I. PENDAHULUAN
1.1. Latar Belakang
Kedelai
(Glycine max (L.) Merrill) merupakan
komoditi pangan utama setelah padi dan jagung, tergolong tanaman
kacang-kacangan sebagai sumber protein, lemak, serta vitamin. Setiap 100 gram
biji kedelai rata-rata mengandung 330 kalori, 35% protein, 18% lemak, 35%
karbohidrat, 10% air, serta beberapa mineral seperti Ca, Fe, vitamin A, dan
vitamin B1 (Pato dan Yusuf, 2002). Biji kedelai, selain sebagai bahan makanan
juga merupakan bahan dasar untuk industri pangan, sedangkan batang dan daunnya
juga dapat bermanfaat sebagai pakan ternak, pupuk hijau dan akar-akar yang
tertinggal di dalam tanah maupun daun yang rontok dapat memperbaiki kesuburan
tanah (Suprapto,1995).
Kedelai
mempunyai prospek untuk dikembangkan di Riau, hal ini dapat dilihat dengan
meningkatnya produksi kedelai dari tahun ke tahun. Pada tahun 2011 produksi kedelai sebesar 7.350 ton
biji kering atau naik sebesar 36.08% dibandingkan dengan tahun sebelumnya yaitu
5.830 ton biji kering (Badan Pusat Statistik, 2012). Produksi kedelai di Riau
masih tergolong rendah disebabkan pandangan petani yang menganggap kedelai
sebagai tanaman sampingan sehingga rendahnya penerapan teknologi budidaya
kedelai dan bergesernya lahan pertanian menjadi pemukiman dan perindustrian.
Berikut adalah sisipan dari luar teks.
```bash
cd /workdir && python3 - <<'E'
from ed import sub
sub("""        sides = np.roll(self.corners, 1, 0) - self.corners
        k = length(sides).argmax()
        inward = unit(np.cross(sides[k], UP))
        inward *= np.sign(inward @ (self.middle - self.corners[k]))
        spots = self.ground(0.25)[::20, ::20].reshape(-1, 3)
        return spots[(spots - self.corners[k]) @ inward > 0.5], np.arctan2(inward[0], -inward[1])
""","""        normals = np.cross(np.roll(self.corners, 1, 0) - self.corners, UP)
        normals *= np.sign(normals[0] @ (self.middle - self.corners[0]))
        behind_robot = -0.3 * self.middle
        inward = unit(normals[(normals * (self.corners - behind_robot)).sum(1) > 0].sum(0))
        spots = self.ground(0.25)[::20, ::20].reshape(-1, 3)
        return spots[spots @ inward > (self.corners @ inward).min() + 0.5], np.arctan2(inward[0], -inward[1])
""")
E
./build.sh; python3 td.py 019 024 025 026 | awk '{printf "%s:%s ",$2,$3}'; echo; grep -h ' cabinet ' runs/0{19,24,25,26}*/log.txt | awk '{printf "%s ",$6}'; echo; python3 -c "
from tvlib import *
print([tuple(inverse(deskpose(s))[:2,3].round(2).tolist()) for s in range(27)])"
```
Berdasarkan data di atas maka produksi kedelai perlu ditingkatkan untuk
memenuhi kebutuhan masyarakat.
Semakin sempitnya lahan pertanaman yang
ideal bagi pertumbuhan tanaman, menjadi kendala tersendiri. Hal tersebut
terjadi karena banyaknya lahan pertanian yang dijadikan areal pemukiman,
sehingga lahan yang tersedia adalah lahan marginal, salah satunya adalah lahan
gambut (Gemayel, 2008).
Nerty et al. (2008) menyebutkan
bahwa salah satu cara untuk memperbaiki kesuburan tanah dan meningkatkan
produktivitas lahan adalah dengan melakukan pemupukan. Untuk mendapatkan
efisiensi pemupukan yang optimal, pupuk harus diberikan dalam jumlah yang
mencukupi kebutuhan tanaman dan sesuai dengan jenis tanah. Kalium merupakan salah
satu unsur hara makro yang menentukan hasil dan kualitas hasil tanaman kedelai.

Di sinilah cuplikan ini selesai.